How is energy generated from natural gas
In conventional power plants, the energy source - mostly coal or natural gas - is used to generate electricity or heat. Fossil-fired power plants are still required for a reliable electricity supply. With a view to the rapid expansion of renewable energies, they play a central role in a secure supply of electrical energy. They are still essential for a stable power grid and can be used regardless of the weather.
Air that is sucked in is compressed in the combustion chamber of a gas turbine and then mixed with a fuel. This mixture is ignited and burned. A gas with a temperature of up to 1,500 degrees is created, a connected turbine part converts this thermal energy into kinetic energy - heat becomes movement. A generator uses it to generate electrical energy. Various liquid or gaseous fuels are used as fuels, primarily natural gas.
Gas turbine power plants can achieve full output within a few minutes, which is why they are particularly suitable for covering short-term peak loads. On the way to a power supply that is predominantly based on renewable energies, such flexible and quickly deployable power plants will play an important role. Because they help to close the gap that arises between the demand for electricity on the one hand and the strongly fluctuating generation from renewable energies on the other - for example when there is no wind and at the same time weak solar radiation.
Example of a gas turbine power plant
In power station 1 of the Stuttgart-Gaisburg thermal power station, a gas turbine with an output of 60 megawatts helps cover peak loads. With natural gas as fuel, the gas turbine reaches its full output after just five minutes with a quick start.

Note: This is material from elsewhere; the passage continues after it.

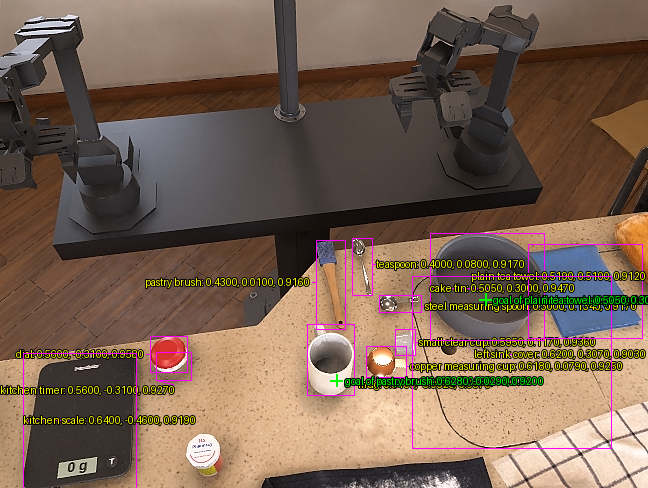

It also secures the power supply in the event of failure of other systems. In addition, a diesel generator ensures that a so-called black start can be carried out in an emergency: If the power grid should ever collapse over a large area, the turbine can be started up by the power plant employees - without any external energy consumption. In this way, if the worst comes to the worst, the power supply can be rebuilt and the power grid stabilized bit by bit.
Combined gas and steam power plants (combined cycle power plants)
The investment outlay for pure gas turbine power plants is relatively low compared to other types of power plant: The costs per kilowatt of installed capacity are considered here. The disadvantage of this type of power plant, however, is its rather low efficiency, which is below 40 percent. If, on the other hand, the waste heat generated during combustion is also used to generate electricity, the efficiency increases to up to 60 percent. These power plants are known as combined cycle power plants (combined cycle power plants): The fuel used is used particularly efficiently.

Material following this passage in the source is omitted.